La Volvo Way che circolava nel 2008 affermava dei valori (qualità, sicurezza e cura
dell’ambiente), delle pratiche (energia, passione e rispetto per la persona) e dei
codici di comportamento (orientamento al cliente, spirito d’azienda, dialogo
aperto, lavoro di squadra, diversità ecc.). La versione aggiornata della Volvo Way
che è stata pubblicata nel 2010 differisce sostanzialmente in alcuni punti dalla
versione precedente, dando maggior peso ai valori relazionali e lasciando “qualità”,
“sicurezza” e “cura dell'ambiente” sullo sfondo, come prerequisiti.
Al di là di queste differenze, ciò che l'azienda intende fare attraverso la Volvo Way è
un discorso di valore (credibile, motivante, rassicurante) sui propri valori, al fine di
dare un valore aggiunto (chiaro, riconoscibile e apprezzabile) al proprio brand e al
proprio business.

VALORI SULLA CARTA
Come accade per tutte le “Carte dei valori”, anche il valore della Volvo Way può
rimanere solo sulla carta oppure essere reale. Anche per Volvo è solo il
riconoscimento da parte della comunità di riferimento (i diversi stakeholders
interni ed esterni: collaboratori, clienti, fornitori, società civile, istituzioni ecc.) che
conferisce valore al suo discorso sui valori. La Volvo Way è quindi solo un pezzo di
carta se non viene ascoltato, discusso, condiviso, interrogato e messo in pratica
dalle persone.

Prendendo spunto dall'esperienza fatta nel format filosofico di Presenze, Volvo
Italia ha progettato, in collaborazione con Inspire, un processo di infiltrazione e di
appropriazione dei valori della Volvo Way nella vita quotidiana dei propri
stakeholder: clienti, fornitori e dipendenti.
Questo processo ha utilizzato in maniera innovativa gli strumenti della
comunicazione messi a disposizione da Volvo. Invece di comunicare dall'alto al

11
basso i valori dell'azienda (attraverso slogan, campagne, eventi ecc.), Volvo Italia ha
scelto di ascoltare le persone attraverso alcuni spunti forniti dalla Volvo Way.
L'obiettivo è stato quello di: rafforzare i legami, umani e professionali, tra le
persone della sua comunità di riferimento; mettere in comune delle domande
fondamentali sul senso di quello che si fa in Volvo; creare un sentire comune sulla
missione di Volvo e sul modo Volvo di fare business.
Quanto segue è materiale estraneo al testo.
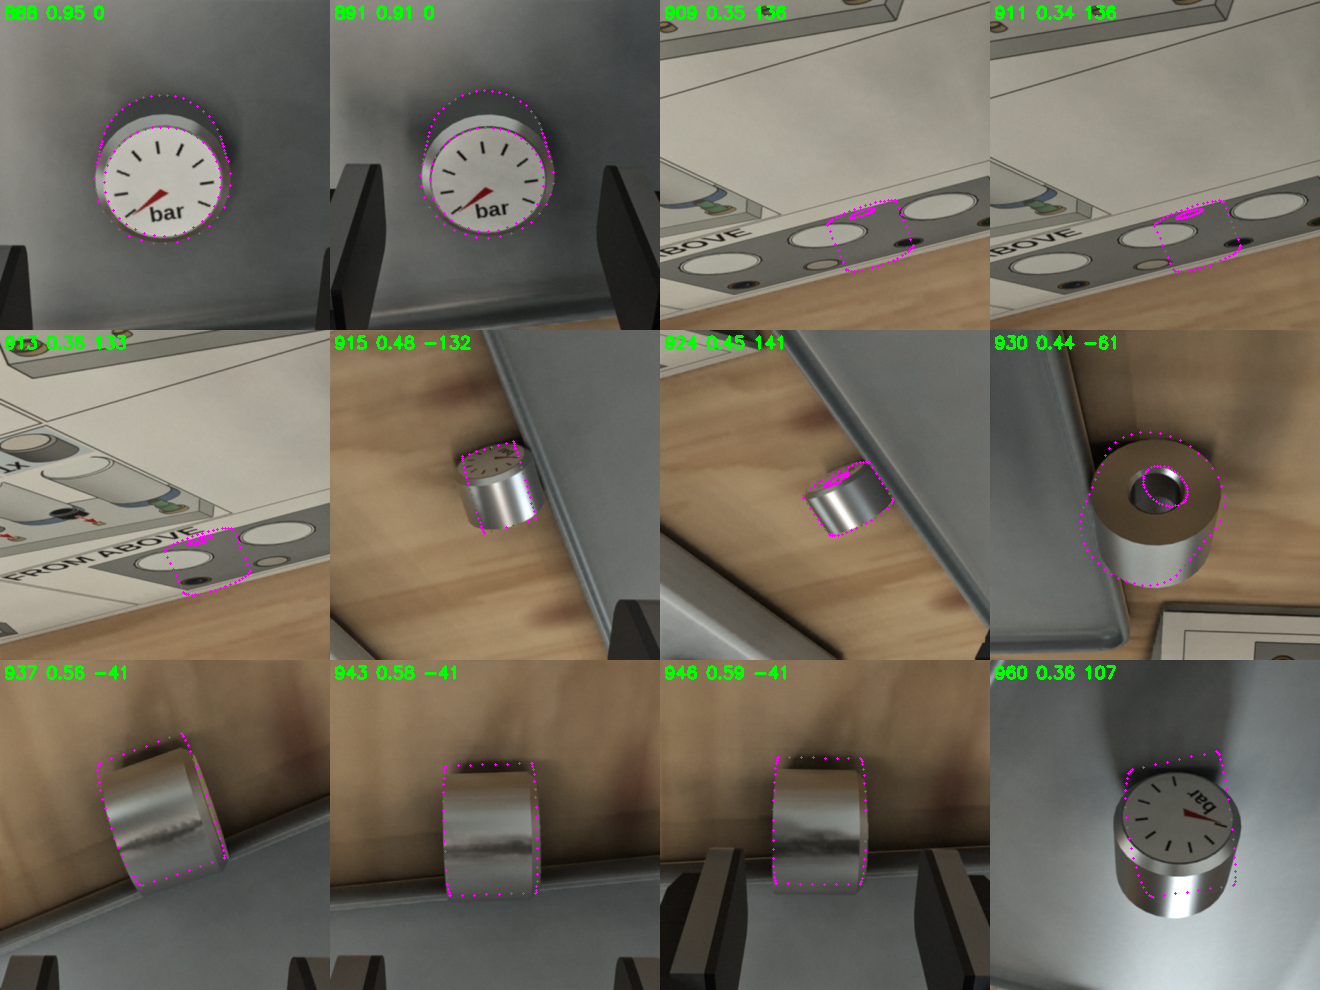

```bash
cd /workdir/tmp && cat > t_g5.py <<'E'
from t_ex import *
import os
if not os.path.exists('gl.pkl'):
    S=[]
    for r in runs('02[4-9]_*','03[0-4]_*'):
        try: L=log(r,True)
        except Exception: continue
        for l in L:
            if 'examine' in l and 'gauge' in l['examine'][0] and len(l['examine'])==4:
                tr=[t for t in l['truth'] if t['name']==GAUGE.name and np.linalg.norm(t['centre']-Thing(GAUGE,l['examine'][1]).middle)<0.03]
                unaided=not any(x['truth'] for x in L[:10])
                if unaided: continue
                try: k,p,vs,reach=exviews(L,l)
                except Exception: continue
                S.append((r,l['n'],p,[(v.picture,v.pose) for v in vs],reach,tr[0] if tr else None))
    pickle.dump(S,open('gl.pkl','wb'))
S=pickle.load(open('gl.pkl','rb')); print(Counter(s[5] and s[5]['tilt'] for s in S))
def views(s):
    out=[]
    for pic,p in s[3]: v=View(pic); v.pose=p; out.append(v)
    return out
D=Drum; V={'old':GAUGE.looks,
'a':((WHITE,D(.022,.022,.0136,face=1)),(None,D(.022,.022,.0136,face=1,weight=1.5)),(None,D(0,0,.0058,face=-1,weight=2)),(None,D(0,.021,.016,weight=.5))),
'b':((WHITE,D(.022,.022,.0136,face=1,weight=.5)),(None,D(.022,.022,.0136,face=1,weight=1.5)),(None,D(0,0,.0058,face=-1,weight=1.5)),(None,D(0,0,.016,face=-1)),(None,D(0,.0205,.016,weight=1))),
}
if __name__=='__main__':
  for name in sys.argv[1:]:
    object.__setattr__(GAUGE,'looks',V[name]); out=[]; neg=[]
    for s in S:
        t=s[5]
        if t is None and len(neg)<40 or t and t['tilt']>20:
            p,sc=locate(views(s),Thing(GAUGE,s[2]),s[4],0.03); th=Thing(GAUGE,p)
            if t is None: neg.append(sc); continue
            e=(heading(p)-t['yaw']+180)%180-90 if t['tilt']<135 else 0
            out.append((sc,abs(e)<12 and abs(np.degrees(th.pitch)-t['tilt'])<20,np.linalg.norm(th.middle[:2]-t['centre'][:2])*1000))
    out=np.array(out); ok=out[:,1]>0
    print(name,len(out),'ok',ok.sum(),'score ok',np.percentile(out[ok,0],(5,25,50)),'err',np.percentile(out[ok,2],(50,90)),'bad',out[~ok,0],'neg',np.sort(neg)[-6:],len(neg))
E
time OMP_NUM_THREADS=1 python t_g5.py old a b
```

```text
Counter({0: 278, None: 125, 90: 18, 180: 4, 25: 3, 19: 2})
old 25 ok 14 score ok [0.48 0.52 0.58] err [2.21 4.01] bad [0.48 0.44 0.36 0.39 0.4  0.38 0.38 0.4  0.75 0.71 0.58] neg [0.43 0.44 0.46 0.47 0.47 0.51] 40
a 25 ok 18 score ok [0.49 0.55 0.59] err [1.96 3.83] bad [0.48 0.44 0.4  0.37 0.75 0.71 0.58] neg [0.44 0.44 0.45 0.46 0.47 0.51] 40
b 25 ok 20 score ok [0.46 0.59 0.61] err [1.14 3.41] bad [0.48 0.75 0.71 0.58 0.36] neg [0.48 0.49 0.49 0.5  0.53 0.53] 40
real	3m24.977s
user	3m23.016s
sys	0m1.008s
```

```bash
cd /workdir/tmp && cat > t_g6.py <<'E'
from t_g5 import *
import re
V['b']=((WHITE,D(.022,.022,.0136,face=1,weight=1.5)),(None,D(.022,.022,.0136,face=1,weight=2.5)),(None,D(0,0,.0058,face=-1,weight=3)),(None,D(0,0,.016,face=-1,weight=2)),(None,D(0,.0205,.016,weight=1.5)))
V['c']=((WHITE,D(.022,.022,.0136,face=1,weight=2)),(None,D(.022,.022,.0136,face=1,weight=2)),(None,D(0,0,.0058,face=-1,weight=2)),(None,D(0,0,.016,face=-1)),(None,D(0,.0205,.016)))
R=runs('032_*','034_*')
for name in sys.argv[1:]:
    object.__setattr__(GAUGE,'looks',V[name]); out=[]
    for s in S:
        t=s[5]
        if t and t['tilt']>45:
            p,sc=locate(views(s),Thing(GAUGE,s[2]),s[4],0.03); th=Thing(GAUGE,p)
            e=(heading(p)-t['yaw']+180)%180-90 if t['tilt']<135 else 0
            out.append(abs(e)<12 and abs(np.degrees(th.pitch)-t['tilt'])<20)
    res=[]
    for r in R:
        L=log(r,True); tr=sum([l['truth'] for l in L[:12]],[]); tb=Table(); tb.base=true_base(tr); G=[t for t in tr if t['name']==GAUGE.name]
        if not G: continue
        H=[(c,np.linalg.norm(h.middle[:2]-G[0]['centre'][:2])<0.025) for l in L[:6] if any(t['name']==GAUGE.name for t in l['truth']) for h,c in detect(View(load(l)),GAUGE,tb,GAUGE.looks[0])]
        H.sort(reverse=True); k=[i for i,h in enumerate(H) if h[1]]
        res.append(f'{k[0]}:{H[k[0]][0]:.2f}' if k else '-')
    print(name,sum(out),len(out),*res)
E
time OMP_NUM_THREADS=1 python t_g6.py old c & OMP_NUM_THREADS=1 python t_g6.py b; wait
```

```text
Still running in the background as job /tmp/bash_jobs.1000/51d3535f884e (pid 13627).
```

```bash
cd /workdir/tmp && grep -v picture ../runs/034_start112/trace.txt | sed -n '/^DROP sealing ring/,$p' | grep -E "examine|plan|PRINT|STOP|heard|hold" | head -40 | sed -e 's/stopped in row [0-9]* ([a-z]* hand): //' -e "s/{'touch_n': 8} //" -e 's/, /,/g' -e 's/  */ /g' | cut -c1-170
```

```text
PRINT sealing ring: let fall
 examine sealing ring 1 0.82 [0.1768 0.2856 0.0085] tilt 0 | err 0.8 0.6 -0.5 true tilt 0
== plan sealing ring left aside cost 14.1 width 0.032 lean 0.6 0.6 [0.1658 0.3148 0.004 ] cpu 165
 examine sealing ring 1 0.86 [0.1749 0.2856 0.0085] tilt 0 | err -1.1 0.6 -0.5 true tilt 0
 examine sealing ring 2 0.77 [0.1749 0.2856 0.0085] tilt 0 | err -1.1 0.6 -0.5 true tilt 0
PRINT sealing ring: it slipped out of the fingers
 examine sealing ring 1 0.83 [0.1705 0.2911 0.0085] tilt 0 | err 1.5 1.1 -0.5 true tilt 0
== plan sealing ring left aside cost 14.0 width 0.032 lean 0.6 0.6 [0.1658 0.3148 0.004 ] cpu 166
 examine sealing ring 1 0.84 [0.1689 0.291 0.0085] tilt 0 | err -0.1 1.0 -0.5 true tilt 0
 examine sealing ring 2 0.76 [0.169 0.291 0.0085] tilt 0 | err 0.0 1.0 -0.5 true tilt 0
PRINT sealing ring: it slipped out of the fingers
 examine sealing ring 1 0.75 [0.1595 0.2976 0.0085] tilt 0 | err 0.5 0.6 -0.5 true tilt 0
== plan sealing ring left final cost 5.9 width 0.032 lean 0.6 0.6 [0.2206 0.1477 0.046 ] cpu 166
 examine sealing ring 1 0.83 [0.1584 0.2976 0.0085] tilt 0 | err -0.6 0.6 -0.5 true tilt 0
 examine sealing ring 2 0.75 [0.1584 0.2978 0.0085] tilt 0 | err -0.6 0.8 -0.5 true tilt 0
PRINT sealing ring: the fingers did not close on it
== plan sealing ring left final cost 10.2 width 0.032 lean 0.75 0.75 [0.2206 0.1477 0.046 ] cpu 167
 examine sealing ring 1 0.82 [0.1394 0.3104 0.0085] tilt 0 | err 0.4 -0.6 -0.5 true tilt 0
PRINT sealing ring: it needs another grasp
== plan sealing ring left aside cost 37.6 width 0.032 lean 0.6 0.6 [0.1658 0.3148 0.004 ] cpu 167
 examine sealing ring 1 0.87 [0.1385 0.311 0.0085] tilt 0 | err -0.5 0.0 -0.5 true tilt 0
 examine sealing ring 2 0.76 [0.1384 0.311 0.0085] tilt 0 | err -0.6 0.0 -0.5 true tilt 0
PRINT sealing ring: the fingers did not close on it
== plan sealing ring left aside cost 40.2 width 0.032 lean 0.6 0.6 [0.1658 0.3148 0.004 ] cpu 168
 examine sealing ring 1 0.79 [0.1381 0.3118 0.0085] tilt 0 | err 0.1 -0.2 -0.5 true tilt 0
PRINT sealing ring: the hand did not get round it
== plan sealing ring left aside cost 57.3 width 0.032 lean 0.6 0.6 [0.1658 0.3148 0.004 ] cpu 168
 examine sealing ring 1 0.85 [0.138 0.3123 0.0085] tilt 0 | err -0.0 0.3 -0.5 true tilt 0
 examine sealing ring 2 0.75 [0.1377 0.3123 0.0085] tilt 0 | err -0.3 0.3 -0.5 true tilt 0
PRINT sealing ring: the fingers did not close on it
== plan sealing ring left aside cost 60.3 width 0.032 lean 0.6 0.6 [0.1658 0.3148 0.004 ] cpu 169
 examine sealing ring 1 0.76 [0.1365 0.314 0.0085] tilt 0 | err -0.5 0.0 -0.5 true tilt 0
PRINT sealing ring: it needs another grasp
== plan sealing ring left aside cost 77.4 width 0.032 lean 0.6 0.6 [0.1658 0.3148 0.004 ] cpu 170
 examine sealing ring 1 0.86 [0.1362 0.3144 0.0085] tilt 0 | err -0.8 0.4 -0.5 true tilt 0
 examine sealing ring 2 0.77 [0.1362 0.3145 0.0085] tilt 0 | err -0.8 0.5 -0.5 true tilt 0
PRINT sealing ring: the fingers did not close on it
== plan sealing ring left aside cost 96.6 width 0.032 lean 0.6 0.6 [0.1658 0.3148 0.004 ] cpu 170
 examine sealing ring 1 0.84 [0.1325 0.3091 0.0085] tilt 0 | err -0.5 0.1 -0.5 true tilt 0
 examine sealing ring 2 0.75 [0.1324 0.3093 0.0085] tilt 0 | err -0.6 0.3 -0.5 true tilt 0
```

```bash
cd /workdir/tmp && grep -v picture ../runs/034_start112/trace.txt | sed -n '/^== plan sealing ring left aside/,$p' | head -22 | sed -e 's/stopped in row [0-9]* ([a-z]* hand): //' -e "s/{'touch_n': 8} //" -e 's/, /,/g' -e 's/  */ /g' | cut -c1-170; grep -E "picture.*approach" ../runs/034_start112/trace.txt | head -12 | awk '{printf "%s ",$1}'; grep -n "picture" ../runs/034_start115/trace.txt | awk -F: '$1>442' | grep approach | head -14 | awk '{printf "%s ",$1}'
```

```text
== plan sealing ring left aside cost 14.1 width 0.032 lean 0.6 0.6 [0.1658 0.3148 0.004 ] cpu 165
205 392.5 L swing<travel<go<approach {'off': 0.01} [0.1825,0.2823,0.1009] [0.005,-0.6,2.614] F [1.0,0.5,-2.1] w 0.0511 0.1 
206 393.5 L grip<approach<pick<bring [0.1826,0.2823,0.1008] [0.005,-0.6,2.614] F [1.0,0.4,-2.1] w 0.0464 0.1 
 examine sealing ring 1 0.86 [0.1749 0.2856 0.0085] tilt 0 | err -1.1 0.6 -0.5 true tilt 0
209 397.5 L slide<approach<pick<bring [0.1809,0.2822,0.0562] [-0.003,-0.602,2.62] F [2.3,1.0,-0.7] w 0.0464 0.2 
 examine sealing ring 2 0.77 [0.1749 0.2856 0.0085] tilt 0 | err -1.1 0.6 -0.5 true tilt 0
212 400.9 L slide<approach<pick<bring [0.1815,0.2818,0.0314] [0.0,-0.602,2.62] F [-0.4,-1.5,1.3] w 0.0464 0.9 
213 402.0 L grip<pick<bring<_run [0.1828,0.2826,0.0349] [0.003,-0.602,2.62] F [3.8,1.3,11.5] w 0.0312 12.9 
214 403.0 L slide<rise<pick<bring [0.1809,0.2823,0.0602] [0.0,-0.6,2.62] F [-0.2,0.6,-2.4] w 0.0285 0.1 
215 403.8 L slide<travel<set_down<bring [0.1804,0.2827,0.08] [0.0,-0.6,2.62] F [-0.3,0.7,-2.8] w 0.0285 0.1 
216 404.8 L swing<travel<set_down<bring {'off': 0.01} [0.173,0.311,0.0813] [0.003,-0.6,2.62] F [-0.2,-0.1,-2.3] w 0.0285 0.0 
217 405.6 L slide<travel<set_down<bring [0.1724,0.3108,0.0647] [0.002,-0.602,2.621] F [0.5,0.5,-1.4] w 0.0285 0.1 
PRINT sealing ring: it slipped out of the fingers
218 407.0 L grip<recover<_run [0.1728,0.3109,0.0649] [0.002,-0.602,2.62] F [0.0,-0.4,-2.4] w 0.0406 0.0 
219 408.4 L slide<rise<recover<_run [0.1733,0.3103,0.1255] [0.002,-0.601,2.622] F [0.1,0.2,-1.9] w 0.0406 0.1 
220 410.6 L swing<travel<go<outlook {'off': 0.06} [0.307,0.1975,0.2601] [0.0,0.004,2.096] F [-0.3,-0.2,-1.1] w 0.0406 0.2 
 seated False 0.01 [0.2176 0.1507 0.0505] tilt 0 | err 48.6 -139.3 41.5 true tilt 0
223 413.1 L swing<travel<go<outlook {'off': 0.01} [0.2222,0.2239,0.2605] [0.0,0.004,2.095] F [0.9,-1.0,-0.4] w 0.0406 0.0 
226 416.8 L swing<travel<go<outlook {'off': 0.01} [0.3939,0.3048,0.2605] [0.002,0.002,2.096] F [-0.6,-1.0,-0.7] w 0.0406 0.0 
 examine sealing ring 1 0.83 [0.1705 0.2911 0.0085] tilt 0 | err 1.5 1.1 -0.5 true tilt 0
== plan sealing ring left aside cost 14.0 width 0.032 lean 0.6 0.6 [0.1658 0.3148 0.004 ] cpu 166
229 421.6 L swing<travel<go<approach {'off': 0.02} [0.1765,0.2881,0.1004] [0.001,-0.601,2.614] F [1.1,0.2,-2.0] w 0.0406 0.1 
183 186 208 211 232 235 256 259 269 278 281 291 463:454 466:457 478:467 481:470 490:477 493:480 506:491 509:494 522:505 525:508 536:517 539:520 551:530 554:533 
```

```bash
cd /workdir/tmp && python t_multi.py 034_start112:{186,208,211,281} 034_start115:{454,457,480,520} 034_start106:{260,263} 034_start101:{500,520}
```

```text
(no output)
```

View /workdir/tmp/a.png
L'esito auspicato di questo processo è una Volvo Way “reale”: un sentire comune su
ciò che abbiamo realmente in comune, un modo di pensare, domandare, fare che è
testimoniato dalle persone attraverso le conversazioni, i comportamenti, le scelte. Il
percorso che porta i valori dalla “carta” alla “realtà” è un work in progress, che non
si può esaurire con una o più iniziative. Questa impostazione del lavoro è coerente
con quanto enunciato dalla stessa Volvo Way: “La Volvo Way è durevole, non
immutabile. È anzi lecito attendersi che cambierà col cambiare del mondo attorno
a noi. Tutti noi siamo parte di questo cammino di progresso”.
Proveremo qui a documentare i cantieri che su questo tema sono stati aperti in
Volvo Italia dal 2008 ad oggi.

DISTILLARE
Il primo cantiere aperto è stato quello dell'ascolto.
In una logica di differenziazione e valorizzazione della propria identità, è stato
indispensabile puntare su un processo di ascolto e di riconoscimento dei valori
vissuti in Volvo dalle persone.
Cosa è la Volvo Way? Di chi parla? Cosa ne vogliamo fare? Quali altri valori
valgono in Volvo, al di fuori di quelli della Volvo Way ? Quale riconoscimento
hanno? I valori si dimostrano con le parole o con i fatti? Siamo un azienda etica?
Queste sono alcune delle domande che sono state tenute in considerazione nella
progettazione degli strumenti di ascolto. Alle persone però abbiamo rivolto
domande molto più dirette e concrete, relative ai loro valori personali e ai
comportamenti riscontrati in Volvo.
Il processo di ascolto, denominato “Distillare i valori” è stato dedicato il secondo
trimestre del 2008. L'ascolto si è sviluppato in quattro momenti:

12
1. Ascolto dei clienti e fornitori più importanti
Sono stati intervistati, tramite un questionario strutturato “Ascoltarsi in 13
domande” (che ruotavano intorno ai concetti chiave della Volvo Way), 65
stakeholder seganalati dalla Direzione. L'obiettivo è stato raccogliere le opinioni
autorevoli sulla identità percepita dell'azienda (le caratteristiche e i valori che
caratterizzano l’identità di Volvo sul mercato).

2. Sondaggio interno
È stato distribuito tramite la intranet aziendale lo strumento “All about us”,
semplice questionario in tre domande a cui è stato associato un concorso.
I risultati di queste due prime iniziative di ascolto, esterno ed interno, sono state
presentate insieme a tutta la Market Company. Il risultato è stato un
coinvolgimento immediato sul piano del confronto tra percezione interna (come ci
vediamo, come crediamo di operare) e percezione esterna (come siamo visti dagli
altri, cosa arriva realmente al cliente e al fornitore nella nostra comunicazione).
Pregi e difetti di un organizzazione, riconoscibili come buone e meno buone
pratiche che riguardano tutti i lavoratori.
Il confronto fa sorgere delle domande, le domande mettono in discussione abitudini
e preconcetti. Da questo punto in poi il documento “Volvo Way” diventa
concretamente un ponte di comunicazione tra interno ed esterno, tra la scrivania (o
l'officina) e il mercato. Esso fornisce alcuni paletti su cui si misura la congruenza tra
ciò che ciascuno vuole essere attraverso il proprio lavoro, e ciò che riesce
effettivamente ad essere. Fornisce alcuni punti di riferimento che sono utili per
capire come ci si sta muovendo nel mercato, rispetto alle aspettative el proprio
datore di lavoro e dei propri clienti e interlocutori.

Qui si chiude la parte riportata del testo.